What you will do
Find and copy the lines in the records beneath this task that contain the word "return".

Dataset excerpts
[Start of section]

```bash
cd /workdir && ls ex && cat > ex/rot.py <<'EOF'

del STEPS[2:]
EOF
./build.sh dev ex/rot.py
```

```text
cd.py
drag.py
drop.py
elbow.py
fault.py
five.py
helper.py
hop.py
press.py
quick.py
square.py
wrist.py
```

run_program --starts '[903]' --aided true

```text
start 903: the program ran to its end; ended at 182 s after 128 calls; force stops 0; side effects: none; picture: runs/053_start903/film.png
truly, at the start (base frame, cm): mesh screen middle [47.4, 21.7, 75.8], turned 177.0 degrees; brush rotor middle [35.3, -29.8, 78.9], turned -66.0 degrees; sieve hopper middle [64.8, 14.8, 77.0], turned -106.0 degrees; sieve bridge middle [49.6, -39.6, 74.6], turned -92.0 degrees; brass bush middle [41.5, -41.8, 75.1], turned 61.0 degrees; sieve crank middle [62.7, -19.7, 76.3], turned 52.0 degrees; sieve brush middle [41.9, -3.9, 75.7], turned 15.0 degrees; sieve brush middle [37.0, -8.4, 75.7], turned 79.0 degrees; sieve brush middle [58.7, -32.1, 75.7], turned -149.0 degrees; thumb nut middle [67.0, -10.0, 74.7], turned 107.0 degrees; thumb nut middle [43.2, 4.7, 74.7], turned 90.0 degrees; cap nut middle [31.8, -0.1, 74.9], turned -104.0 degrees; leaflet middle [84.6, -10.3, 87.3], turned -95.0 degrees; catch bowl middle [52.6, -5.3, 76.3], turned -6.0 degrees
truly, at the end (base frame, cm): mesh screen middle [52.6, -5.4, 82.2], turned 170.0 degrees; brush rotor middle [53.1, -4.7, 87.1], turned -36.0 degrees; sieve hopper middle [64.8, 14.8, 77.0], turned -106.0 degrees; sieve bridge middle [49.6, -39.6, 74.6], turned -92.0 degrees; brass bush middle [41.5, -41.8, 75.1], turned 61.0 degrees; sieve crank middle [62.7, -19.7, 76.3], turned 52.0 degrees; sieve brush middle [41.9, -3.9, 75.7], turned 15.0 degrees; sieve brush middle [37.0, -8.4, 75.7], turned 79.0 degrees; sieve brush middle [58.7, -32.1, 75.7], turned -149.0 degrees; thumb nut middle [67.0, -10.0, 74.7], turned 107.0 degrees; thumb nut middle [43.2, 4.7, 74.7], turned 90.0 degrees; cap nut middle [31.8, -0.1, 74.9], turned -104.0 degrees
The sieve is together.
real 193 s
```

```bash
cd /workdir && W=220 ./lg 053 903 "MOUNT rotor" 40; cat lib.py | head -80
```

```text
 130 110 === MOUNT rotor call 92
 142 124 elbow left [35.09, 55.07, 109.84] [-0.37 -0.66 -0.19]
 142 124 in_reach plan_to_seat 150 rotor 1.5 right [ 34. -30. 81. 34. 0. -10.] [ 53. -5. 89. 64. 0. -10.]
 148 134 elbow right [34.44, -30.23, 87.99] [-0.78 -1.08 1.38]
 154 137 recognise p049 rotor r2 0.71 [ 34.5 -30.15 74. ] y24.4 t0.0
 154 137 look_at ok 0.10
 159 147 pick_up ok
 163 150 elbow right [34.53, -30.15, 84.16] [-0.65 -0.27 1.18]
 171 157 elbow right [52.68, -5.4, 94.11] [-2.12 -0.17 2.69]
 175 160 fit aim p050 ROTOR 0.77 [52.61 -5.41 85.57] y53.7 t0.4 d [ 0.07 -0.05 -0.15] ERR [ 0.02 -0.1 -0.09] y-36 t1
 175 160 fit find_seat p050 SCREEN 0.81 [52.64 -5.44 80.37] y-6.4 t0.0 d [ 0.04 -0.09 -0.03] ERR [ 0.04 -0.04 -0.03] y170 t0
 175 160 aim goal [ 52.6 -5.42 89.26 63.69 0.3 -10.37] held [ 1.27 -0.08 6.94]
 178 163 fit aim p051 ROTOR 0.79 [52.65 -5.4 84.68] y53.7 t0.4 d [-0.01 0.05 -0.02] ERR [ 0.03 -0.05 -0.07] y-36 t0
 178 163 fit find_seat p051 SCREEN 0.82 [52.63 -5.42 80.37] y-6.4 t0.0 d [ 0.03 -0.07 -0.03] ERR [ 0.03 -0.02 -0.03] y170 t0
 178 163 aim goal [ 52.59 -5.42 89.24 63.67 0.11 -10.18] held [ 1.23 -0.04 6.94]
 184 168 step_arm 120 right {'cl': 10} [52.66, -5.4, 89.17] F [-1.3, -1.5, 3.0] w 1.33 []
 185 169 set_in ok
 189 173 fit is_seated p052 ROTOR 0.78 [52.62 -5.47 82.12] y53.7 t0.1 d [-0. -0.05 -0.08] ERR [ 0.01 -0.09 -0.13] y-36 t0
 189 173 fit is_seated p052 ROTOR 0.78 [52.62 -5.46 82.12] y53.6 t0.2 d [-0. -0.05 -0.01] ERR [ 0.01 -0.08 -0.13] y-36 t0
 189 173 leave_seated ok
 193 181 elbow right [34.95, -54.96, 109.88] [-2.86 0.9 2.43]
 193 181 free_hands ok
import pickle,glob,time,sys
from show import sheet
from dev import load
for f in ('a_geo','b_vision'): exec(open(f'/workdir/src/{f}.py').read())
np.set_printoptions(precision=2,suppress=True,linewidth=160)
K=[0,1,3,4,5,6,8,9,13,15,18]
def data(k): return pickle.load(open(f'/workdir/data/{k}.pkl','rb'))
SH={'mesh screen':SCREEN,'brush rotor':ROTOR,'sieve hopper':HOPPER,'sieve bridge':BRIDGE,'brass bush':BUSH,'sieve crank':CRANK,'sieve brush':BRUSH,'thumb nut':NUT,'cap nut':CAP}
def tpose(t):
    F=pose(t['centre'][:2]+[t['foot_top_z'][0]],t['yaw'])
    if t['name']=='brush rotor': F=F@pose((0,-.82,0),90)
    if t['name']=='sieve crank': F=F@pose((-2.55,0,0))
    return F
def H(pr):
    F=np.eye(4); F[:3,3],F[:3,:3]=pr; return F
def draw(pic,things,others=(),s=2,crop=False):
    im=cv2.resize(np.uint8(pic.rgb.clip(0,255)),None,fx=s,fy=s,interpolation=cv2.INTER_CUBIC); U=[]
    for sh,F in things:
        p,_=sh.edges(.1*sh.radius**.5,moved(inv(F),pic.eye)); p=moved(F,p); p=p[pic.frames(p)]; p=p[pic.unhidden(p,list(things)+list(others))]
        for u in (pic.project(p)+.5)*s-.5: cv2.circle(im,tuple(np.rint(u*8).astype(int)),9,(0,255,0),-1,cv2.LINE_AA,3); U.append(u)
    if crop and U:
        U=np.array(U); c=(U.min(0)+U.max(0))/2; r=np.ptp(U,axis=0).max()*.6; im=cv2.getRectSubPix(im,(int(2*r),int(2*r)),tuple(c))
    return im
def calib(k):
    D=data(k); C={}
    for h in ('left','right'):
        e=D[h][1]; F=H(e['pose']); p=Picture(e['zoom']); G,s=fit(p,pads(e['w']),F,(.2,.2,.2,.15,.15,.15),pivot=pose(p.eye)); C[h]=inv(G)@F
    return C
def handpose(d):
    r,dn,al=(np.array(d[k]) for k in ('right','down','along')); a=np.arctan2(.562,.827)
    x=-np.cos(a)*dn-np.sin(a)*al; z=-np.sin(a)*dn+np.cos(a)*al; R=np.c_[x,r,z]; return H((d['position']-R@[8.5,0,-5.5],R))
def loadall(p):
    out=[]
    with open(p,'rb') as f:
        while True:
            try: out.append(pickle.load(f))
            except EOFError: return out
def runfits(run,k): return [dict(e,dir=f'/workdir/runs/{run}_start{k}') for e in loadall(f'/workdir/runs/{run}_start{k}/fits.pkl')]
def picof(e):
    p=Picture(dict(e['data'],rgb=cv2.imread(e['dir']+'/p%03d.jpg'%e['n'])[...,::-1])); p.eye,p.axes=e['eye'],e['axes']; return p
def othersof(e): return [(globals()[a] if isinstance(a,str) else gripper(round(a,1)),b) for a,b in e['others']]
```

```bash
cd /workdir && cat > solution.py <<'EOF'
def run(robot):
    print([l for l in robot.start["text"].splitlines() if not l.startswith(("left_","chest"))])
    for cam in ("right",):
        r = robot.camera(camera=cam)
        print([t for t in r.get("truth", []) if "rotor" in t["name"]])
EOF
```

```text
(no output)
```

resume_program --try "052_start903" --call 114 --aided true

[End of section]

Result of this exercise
def data(k): return pickle.load(open(f'/workdir/data/{k}.pkl','rb'))
    return F
    F=np.eye(4); F[:3,3],F[:3,:3]=pr; return F
    return im
    return C
    x=-np.cos(a)*dn-np.sin(a)*al; z=-np.sin(a)*dn+np.cos(a)*al; R=np.c_[x,r,z]; return H((d['position']-R@[8.5,0,-5.5],R))
            except EOFError: return out
def runfits(run,k): return [dict(e,dir=f'/workdir/runs/{run}_start{k}') for e in loadall(f'/workdir/runs/{run}_start{k}/fits.pkl')]
    p=Picture(dict(e['data'],rgb=cv2.imread(e['dir']+'/p%03d.jpg'%e['n'])[...,::-1])); p.eye,p.axes=e['eye'],e['axes']; return p
def othersof(e): return [(globals()[a] if isinstance(a,str) else gripper(round(a,1)),b) for a,b in e['others']]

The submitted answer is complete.